C.P. has very occasionally received speaker fees from Eli Lilly and Pfizer. Over the past year she has been involved with research projects funded by Novartis, Eli Lilly and Janssen-Cilag, but has not received any personal income from those projects. T.S. has been paid honoraria by numerous pharmaceutical companies for contributing to educational events. In 2000 he attended a meeting as a participant in an advisory board for Pfizer. The views expressed do not necessarily reflect those of the Royal College of Psychiatrists.
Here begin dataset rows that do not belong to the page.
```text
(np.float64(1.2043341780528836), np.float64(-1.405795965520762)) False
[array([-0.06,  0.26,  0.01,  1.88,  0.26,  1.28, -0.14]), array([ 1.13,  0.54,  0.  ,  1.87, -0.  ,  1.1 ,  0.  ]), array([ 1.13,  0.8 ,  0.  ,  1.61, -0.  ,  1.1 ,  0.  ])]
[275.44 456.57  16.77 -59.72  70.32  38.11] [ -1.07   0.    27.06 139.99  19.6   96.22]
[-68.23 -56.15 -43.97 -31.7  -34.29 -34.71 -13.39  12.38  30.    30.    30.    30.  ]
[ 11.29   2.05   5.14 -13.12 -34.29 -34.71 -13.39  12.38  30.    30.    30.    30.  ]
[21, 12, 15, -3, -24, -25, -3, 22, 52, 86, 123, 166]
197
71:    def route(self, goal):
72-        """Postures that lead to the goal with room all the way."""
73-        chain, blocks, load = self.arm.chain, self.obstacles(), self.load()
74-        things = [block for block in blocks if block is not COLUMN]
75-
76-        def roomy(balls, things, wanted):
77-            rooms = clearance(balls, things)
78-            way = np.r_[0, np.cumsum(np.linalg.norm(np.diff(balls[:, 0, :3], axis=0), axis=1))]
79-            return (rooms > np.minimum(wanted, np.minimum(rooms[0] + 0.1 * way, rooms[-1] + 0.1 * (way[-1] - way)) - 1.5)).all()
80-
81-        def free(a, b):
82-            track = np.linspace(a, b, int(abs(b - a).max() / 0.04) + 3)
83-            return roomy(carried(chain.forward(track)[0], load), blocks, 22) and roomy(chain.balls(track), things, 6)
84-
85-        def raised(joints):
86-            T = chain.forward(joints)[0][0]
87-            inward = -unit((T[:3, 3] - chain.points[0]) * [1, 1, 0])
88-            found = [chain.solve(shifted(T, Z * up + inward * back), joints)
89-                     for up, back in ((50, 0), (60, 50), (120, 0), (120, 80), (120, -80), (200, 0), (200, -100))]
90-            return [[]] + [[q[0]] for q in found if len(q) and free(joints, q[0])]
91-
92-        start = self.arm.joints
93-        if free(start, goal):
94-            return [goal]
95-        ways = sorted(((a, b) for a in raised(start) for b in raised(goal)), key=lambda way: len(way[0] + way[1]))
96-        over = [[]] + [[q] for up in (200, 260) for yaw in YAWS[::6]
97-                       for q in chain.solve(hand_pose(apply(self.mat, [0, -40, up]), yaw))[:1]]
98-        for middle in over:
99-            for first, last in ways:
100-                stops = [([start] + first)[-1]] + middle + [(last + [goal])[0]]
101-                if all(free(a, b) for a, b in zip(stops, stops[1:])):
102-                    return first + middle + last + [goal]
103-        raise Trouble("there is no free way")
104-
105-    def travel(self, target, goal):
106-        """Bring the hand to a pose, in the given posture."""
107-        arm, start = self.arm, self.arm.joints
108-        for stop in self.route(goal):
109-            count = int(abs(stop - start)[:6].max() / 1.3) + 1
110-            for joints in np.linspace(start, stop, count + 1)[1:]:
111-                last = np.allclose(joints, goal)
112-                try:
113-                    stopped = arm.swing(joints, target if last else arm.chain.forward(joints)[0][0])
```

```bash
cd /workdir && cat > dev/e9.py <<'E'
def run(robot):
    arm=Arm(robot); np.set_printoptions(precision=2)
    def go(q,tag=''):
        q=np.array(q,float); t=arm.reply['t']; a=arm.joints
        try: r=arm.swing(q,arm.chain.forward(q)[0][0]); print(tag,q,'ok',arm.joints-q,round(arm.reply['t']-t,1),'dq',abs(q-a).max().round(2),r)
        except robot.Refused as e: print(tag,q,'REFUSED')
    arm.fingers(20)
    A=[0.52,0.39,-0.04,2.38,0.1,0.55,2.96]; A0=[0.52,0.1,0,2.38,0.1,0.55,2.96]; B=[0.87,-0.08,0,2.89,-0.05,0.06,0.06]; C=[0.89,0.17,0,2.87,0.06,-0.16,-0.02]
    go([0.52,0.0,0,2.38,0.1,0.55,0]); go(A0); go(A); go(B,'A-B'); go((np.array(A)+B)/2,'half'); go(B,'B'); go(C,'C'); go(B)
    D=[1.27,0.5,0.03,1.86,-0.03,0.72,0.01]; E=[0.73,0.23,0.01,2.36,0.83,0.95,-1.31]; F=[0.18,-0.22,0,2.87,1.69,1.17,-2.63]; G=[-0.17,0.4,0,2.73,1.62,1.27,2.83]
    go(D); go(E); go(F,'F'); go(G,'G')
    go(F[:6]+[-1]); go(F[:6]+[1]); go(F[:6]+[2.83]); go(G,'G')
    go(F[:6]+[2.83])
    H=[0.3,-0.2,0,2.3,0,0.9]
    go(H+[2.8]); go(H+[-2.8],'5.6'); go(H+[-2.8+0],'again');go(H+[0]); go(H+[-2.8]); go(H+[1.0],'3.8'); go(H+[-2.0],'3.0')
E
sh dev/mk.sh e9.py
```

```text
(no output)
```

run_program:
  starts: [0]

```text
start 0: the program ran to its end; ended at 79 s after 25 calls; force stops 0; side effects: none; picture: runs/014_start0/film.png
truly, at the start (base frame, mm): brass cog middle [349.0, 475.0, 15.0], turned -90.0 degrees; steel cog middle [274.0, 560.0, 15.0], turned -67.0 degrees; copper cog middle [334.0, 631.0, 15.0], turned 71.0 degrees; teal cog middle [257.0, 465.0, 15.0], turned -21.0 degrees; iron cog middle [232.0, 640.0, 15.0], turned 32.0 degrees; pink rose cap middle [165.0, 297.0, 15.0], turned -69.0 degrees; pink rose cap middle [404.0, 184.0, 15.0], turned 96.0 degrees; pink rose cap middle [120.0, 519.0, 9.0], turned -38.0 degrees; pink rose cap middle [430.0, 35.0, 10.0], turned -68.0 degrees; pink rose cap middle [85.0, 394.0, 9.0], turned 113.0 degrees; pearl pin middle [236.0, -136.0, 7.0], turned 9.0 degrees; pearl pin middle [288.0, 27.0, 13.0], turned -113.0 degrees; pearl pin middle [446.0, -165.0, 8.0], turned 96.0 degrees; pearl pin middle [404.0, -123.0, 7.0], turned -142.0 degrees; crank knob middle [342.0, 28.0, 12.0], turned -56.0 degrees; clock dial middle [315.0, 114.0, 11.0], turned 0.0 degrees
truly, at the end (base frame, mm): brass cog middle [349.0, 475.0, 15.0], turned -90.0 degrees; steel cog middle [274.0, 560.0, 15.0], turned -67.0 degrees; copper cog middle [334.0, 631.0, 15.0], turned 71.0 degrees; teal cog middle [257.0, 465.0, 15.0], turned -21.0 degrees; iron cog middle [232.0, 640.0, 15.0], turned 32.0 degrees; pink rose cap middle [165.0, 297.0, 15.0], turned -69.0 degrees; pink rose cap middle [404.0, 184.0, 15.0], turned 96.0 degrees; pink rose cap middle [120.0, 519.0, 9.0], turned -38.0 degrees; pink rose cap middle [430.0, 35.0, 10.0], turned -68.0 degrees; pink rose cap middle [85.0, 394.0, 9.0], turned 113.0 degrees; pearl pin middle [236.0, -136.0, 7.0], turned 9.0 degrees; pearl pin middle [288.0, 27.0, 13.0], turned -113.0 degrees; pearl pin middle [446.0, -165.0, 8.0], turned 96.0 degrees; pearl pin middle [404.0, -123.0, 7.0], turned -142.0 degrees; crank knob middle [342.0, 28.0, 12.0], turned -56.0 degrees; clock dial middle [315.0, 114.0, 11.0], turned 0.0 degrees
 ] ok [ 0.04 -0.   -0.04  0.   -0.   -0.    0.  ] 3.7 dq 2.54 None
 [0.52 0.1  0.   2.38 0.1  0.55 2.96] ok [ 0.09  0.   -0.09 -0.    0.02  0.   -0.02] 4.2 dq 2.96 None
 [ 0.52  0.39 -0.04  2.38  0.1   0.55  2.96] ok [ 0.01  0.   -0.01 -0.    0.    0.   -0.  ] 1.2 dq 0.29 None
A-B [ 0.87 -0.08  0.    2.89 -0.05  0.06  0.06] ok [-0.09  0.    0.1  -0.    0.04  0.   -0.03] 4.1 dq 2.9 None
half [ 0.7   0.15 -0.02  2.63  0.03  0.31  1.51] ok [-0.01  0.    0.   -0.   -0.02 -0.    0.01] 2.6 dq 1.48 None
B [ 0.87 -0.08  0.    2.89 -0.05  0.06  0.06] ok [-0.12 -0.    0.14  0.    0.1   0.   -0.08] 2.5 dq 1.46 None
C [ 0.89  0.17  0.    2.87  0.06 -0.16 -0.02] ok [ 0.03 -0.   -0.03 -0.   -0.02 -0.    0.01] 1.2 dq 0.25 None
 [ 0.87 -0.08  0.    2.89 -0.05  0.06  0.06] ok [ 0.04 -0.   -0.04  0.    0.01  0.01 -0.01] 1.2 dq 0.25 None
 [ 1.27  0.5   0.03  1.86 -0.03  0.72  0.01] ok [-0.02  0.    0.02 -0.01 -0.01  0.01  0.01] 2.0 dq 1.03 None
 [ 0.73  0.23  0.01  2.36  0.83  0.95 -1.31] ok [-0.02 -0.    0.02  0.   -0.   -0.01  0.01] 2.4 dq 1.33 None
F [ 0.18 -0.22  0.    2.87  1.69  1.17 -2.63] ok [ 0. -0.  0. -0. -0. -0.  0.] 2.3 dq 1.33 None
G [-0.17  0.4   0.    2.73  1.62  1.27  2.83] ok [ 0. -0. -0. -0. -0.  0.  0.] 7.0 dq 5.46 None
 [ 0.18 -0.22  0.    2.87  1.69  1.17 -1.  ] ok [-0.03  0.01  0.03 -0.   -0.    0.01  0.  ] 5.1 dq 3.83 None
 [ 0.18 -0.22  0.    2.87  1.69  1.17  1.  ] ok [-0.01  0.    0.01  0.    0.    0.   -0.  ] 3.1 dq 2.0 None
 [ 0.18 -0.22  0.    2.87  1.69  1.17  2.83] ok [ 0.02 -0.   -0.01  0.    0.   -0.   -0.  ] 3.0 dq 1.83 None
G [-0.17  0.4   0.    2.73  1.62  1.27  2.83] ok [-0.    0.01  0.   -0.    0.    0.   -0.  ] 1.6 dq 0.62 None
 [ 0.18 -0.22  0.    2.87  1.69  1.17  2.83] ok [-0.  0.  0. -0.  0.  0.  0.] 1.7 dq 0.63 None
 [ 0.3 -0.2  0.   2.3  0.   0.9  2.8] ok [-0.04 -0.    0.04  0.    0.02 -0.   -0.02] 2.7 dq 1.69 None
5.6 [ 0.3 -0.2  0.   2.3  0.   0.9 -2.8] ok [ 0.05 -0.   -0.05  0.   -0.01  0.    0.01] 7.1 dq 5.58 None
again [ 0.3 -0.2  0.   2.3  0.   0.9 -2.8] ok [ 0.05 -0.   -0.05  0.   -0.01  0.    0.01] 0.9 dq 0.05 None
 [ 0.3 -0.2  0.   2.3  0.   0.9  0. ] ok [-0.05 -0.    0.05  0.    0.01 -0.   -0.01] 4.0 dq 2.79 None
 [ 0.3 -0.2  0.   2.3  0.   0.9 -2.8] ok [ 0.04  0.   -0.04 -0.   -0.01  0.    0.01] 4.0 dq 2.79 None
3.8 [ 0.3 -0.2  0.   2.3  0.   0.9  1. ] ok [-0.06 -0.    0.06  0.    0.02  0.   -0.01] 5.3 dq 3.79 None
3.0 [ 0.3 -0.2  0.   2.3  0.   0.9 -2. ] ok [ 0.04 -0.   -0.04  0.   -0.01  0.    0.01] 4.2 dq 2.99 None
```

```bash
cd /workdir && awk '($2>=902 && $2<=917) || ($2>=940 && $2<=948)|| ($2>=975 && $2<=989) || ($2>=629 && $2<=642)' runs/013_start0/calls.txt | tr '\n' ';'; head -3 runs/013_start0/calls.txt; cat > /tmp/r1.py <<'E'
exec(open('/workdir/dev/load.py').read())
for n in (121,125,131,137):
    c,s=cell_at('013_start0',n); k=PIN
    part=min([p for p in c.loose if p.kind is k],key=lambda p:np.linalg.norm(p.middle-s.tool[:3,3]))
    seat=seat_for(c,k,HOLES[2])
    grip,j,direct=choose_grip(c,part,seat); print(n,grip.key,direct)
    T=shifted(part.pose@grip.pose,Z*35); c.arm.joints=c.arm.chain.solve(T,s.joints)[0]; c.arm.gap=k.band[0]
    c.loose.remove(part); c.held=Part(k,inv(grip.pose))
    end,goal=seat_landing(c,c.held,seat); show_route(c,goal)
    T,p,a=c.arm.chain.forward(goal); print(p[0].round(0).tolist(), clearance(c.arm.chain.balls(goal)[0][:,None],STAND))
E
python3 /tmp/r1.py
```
{dagger} See editorial pp. 401-402, and pp. 414-420, this issue.

AIMS AND METHOD

A 1-day census, involving 3576 psychiatric in-patients prescribed anti-psychotic medication, was conducted as a prelude to a multi-centre audit. The aim was to explore the extent to which a number of patient variables explain antipsychotic polypharmacy and the use of high doses of these drugs.

RESULTS

Prescriptions of more than one type of antipsychotic drug were made for 50.5% of patients. Patient factors that influenced the probability of polypharmacy were: younger age, being male, detained under the Mental Health Act and on a rehabilitation or forensic ward, and a diagnosis of schizophrenia. The effect of ethnicity was not significant. Polypharmacy was the most powerful factor influencing the probability of being prescribed a high dose. Identified patient variables accounted for only 18% of the variance in dose prescribed.

CLINICAL IMPLICATIONS

The patient and clinician factors that account for the unexplained variance need to be identified.